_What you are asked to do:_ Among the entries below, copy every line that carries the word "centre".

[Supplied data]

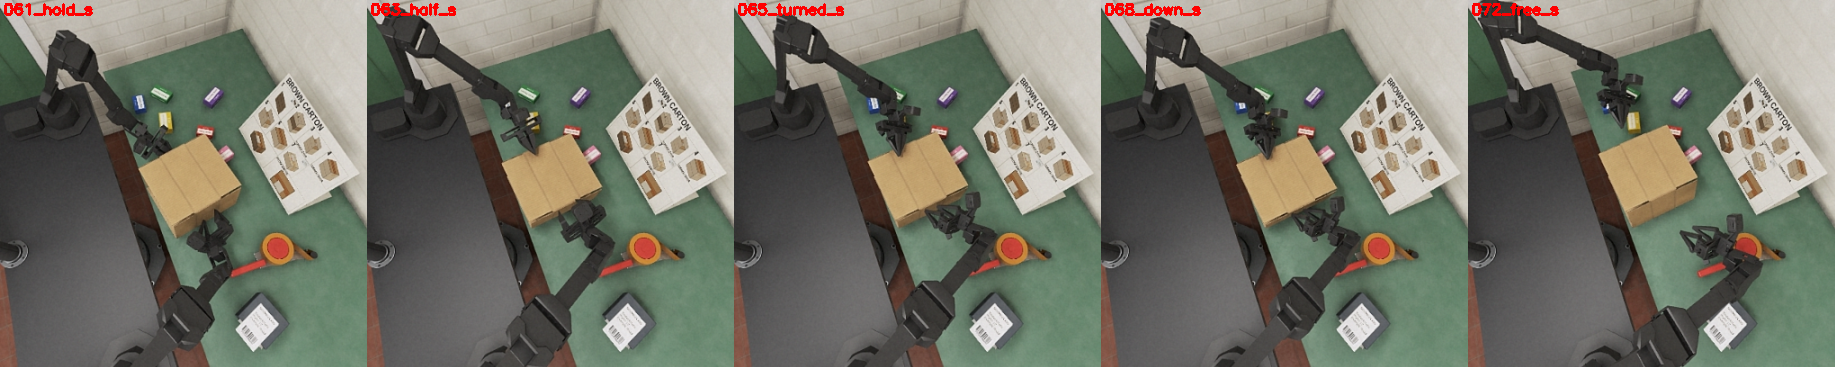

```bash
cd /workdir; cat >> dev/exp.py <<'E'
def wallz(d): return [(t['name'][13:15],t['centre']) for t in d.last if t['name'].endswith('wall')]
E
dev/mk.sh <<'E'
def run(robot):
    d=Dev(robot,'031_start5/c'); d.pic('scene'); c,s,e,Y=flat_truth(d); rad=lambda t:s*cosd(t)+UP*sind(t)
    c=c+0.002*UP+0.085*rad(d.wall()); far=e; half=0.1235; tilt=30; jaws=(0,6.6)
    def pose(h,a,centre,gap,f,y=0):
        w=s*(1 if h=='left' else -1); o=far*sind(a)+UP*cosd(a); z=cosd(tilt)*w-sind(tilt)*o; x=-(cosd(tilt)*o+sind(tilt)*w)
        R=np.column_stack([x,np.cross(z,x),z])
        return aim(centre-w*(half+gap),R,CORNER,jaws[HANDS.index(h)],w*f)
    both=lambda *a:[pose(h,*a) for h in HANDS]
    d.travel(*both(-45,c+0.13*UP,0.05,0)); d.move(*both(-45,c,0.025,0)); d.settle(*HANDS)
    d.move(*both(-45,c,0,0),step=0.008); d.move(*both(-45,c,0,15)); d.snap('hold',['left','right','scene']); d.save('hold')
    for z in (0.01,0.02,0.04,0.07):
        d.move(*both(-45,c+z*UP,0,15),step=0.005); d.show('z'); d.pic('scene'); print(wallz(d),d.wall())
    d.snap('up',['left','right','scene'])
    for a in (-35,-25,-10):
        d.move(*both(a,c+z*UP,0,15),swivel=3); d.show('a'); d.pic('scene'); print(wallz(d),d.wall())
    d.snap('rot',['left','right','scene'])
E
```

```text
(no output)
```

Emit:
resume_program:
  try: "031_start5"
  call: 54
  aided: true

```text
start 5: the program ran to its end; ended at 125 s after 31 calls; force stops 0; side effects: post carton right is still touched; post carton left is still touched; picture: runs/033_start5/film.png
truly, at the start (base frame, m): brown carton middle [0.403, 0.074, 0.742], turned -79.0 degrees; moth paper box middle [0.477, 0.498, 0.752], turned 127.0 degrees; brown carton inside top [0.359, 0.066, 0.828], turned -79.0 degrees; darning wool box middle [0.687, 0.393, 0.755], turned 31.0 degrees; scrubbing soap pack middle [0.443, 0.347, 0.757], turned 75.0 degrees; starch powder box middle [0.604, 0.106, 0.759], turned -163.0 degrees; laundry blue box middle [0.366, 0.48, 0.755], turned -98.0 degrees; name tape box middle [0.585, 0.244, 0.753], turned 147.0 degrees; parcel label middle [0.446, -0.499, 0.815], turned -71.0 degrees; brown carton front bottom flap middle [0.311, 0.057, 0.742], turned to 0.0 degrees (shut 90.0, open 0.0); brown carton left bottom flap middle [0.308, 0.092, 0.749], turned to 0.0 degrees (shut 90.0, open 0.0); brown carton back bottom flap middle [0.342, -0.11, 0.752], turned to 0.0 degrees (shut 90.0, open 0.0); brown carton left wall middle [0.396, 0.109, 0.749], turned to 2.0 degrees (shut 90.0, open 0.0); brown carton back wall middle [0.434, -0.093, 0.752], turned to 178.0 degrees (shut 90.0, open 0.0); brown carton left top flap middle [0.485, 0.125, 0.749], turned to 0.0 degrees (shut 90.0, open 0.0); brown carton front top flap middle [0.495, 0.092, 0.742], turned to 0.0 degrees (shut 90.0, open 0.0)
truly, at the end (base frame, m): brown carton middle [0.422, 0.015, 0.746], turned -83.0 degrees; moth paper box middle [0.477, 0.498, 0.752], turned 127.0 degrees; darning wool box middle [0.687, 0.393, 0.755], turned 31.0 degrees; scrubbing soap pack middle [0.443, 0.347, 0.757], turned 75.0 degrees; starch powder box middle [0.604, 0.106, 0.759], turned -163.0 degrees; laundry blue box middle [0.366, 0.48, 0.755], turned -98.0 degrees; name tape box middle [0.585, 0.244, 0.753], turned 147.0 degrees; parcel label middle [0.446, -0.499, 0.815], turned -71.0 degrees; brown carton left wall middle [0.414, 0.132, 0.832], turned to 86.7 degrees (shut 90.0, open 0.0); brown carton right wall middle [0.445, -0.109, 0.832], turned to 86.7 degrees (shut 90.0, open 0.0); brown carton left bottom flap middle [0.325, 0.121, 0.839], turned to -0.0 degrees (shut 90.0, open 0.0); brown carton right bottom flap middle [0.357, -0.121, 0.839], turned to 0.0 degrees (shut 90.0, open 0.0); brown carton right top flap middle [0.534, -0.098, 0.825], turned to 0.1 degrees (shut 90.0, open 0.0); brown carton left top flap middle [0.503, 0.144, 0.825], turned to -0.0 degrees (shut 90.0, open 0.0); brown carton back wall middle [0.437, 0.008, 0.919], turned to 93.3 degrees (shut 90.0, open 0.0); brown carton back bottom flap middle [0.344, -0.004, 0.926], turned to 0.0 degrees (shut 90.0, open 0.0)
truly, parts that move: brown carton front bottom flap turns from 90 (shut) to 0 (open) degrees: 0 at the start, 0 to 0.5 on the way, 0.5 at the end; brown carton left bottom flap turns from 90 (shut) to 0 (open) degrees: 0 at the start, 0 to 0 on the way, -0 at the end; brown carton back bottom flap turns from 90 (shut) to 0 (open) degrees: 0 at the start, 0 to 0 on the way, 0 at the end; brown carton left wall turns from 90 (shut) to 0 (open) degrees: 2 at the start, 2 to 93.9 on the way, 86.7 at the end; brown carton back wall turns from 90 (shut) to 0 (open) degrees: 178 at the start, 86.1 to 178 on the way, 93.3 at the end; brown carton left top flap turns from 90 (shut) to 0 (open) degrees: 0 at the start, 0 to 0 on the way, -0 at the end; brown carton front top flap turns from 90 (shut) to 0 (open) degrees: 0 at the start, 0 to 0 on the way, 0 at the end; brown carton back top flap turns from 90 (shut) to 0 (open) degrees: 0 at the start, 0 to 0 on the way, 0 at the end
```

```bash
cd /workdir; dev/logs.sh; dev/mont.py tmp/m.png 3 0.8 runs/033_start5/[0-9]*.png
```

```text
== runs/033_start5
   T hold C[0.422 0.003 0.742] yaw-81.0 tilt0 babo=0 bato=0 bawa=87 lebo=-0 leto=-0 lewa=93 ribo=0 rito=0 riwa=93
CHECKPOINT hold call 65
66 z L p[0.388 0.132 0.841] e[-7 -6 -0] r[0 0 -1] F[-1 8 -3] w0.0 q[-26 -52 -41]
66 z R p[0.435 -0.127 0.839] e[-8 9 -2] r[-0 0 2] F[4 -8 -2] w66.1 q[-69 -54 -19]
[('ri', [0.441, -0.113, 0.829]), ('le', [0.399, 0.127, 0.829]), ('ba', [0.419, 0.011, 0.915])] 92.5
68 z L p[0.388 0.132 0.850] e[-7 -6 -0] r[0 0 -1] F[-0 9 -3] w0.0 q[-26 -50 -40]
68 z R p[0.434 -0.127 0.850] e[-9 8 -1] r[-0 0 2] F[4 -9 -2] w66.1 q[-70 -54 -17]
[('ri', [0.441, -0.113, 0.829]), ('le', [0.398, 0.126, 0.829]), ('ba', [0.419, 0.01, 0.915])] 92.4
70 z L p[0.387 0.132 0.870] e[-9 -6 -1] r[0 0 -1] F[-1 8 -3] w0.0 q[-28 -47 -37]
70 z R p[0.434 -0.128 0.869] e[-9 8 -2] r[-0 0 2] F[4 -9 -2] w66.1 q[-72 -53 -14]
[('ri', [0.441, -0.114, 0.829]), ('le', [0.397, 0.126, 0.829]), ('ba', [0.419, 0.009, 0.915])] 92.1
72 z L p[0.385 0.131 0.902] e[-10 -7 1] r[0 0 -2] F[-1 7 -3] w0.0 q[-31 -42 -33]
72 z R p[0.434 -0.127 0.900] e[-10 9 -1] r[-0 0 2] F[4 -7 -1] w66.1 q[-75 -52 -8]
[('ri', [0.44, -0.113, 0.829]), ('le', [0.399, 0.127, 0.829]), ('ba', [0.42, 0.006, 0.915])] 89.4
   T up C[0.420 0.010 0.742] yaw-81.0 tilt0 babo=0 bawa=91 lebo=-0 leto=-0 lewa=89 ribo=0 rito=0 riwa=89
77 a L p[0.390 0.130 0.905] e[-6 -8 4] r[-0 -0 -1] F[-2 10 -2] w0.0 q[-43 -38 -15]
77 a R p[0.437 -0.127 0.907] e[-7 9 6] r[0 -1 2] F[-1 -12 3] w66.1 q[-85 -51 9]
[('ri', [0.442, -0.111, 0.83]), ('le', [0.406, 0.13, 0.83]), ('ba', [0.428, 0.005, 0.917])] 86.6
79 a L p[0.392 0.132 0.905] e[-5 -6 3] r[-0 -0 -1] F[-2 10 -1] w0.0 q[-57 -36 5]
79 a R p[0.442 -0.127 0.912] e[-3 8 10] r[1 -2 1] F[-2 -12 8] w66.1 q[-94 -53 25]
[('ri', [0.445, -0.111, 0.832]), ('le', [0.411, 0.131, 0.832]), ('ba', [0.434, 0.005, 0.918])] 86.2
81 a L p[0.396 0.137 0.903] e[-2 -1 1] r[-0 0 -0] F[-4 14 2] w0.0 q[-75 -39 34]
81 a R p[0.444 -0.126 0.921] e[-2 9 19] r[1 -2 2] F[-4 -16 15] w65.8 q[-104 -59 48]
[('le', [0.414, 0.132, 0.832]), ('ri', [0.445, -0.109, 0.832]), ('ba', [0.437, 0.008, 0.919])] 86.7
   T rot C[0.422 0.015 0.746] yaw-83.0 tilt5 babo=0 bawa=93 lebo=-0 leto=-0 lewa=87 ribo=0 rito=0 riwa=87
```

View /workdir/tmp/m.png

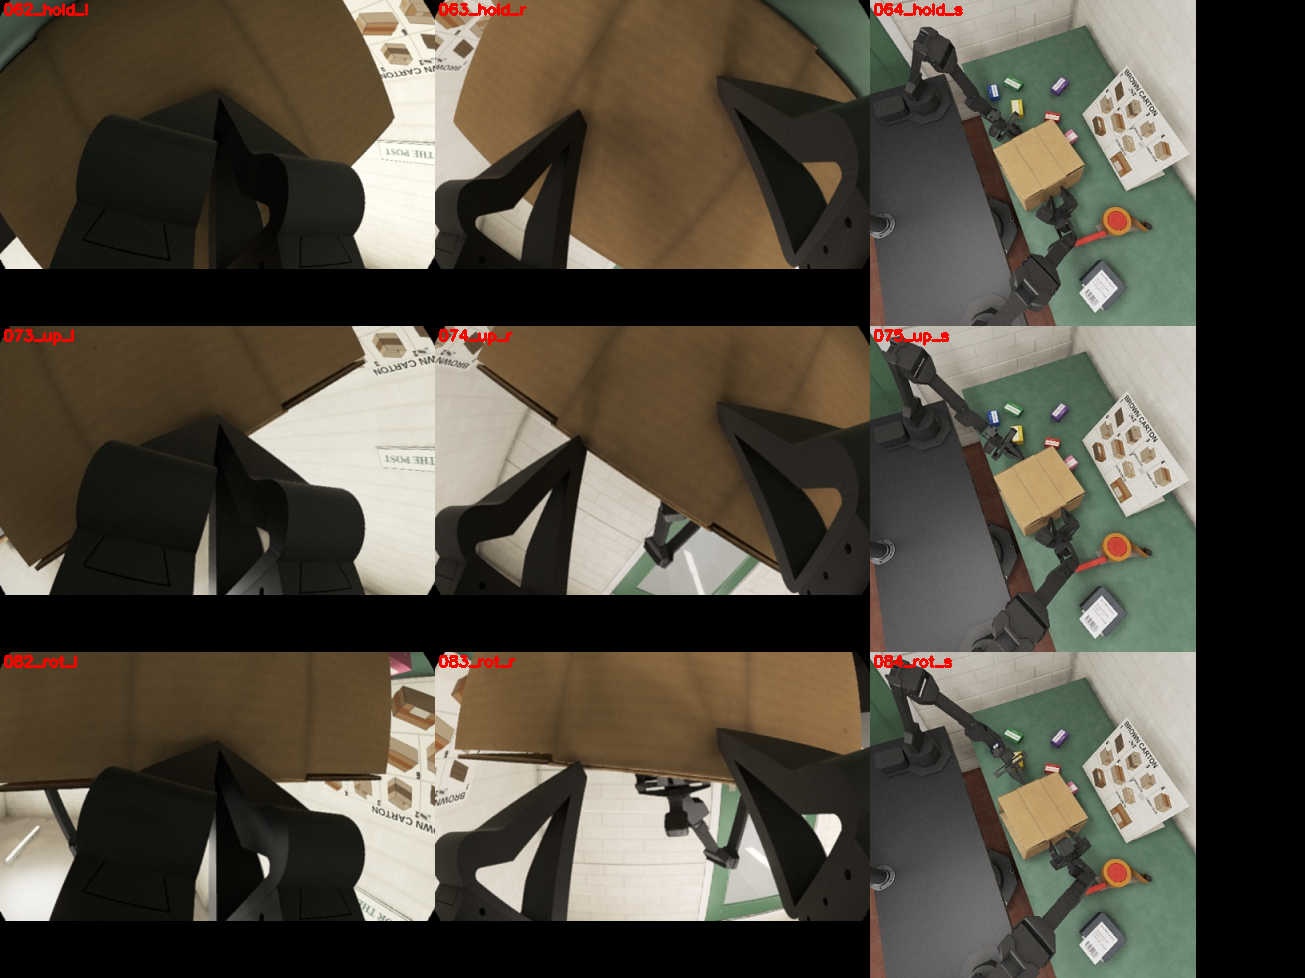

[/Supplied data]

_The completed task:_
def wallz(d): return [(t['name'][13:15],t['centre']) for t in d.last if t['name'].endswith('wall')]
    def pose(h,a,centre,gap,f,y=0):
        return aim(centre-w*(half+gap),R,CORNER,jaws[HANDS.index(h)],w*f)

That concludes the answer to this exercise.